Why Jumping Worms: Forests and Biodiversity
Forests are an amazing resource for humanity. Everyone, even in cities, depends on these valuable natural resources for their way of life.
Photo credit: Maryam Nouri-Aiin
Forests remove and store huge amounts of carbon from the air; they clean and protect our water supply; cool and purify our air; promote rainfall and protect waterways. They also supply billions in economic revenue, and offer food, fuel, shade, physical health benefits, and balm to the human spirit.
In North America, particularly in New England, the upper Midwest, and Canada, earthworms were eradicated during the last ice age. These forests then evolved with thick, organic soil layers made out of centuries worth of accumulated decayed leaf litter and wood. The top layer of that organic soil is called the O Horizon—it’s a soft, fluffy matter that sits right under the freshest leaf litter.
The O Horizon is the foundation of the forest system. This is where most of the soil nutrients are, where the native seeds germinate and root into, and where most of the soil biodiversity lives. The O Horizon is held tightly in place by roots and fungi, protecting the soils from erosion during rainstorms and soaking up water to keep roots and wildlife moist even during drought.
The organic horizon is the nutrient-rich layer of organic matter rich underneath the freshest leaf litter in a forest.
A healthy soil sample shows distinct layers of organic soil; jumping worm damaged soils loses these horizons, have less organic matter, and only a layer of castings at top.
Jumping worms preferentially consume the O Horizon and leaf litter and convert it into castings, creative negative ecological cascades that affect the entire forest:
Biodiversity collapses.
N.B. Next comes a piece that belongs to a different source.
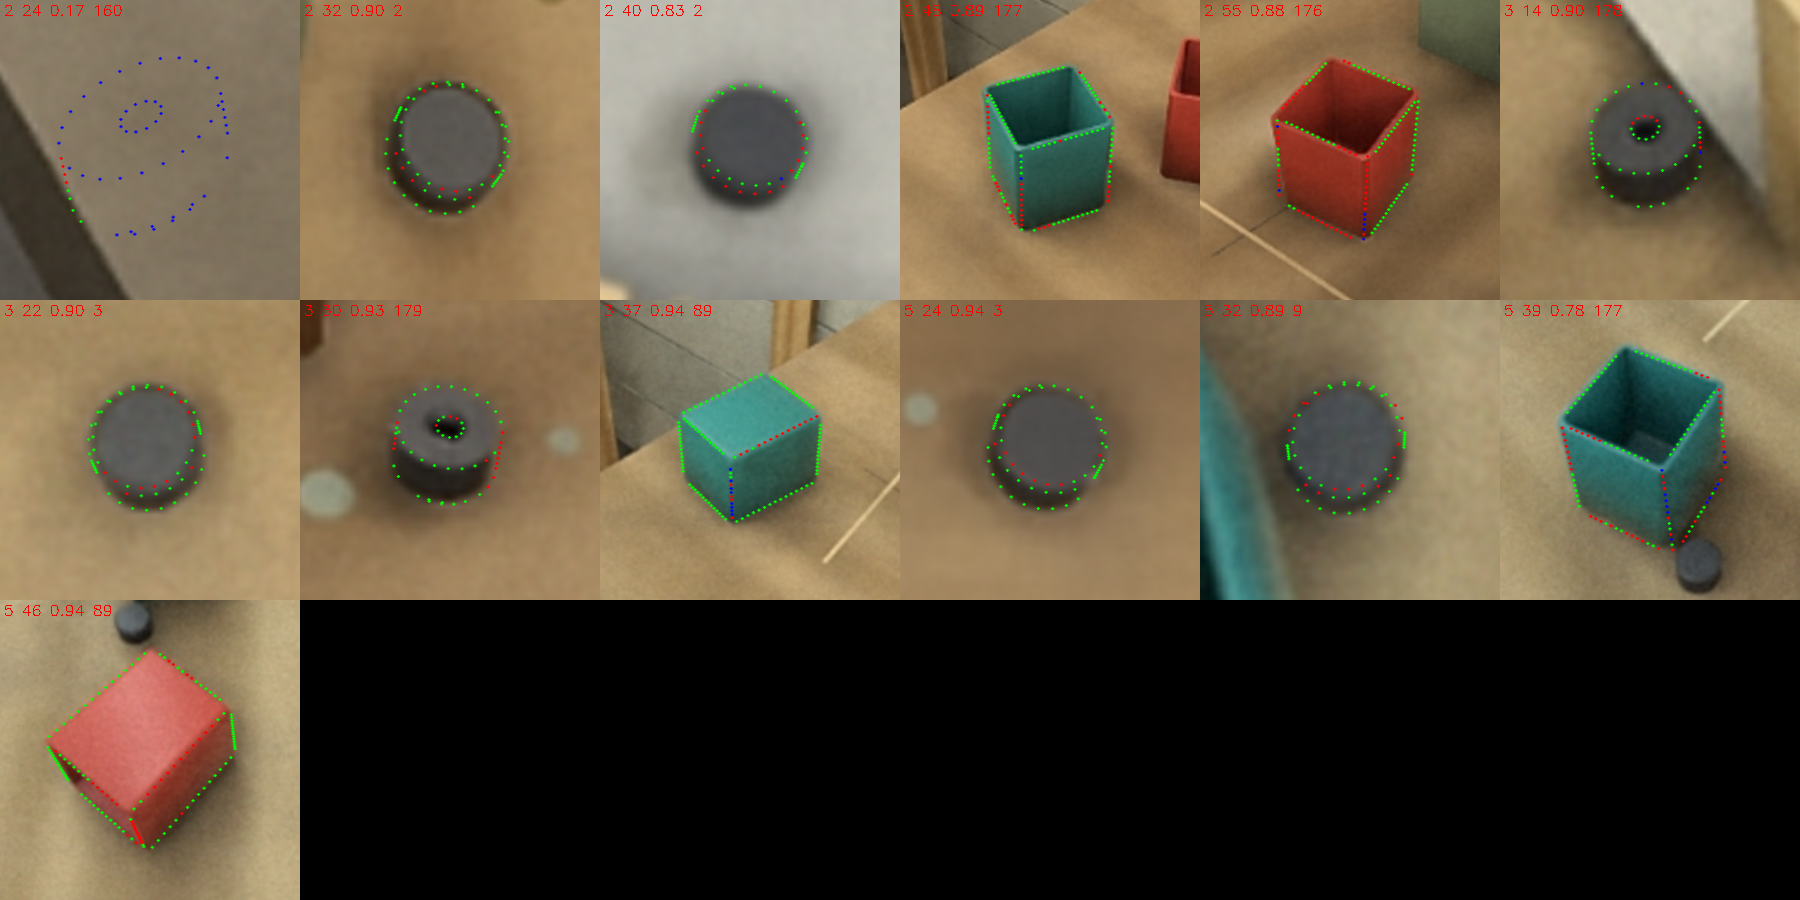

Soil arthropods that feed on decaying leaves typically disappear, followed by their predators. The collapse in the smallest links in the food chain then affect larger wildlife who depend on them. Ground-nesting birds and small wildlife who depend on leaf litter and the understory lose their shelter and become vulnerable to nest predators.
Many native plants cannot root into the casting layer, or their seeds are lost from the seed bank, and small/young plants fail when their roots are exposed following the erosion of castings. These changes drastically impact forest regeneration: In a study of 47 sugar bushes in New England and New York, forests invaded by jumping worms had 0.5 maple seedlings per square meter, while uninvaded forests had 6 per square meter.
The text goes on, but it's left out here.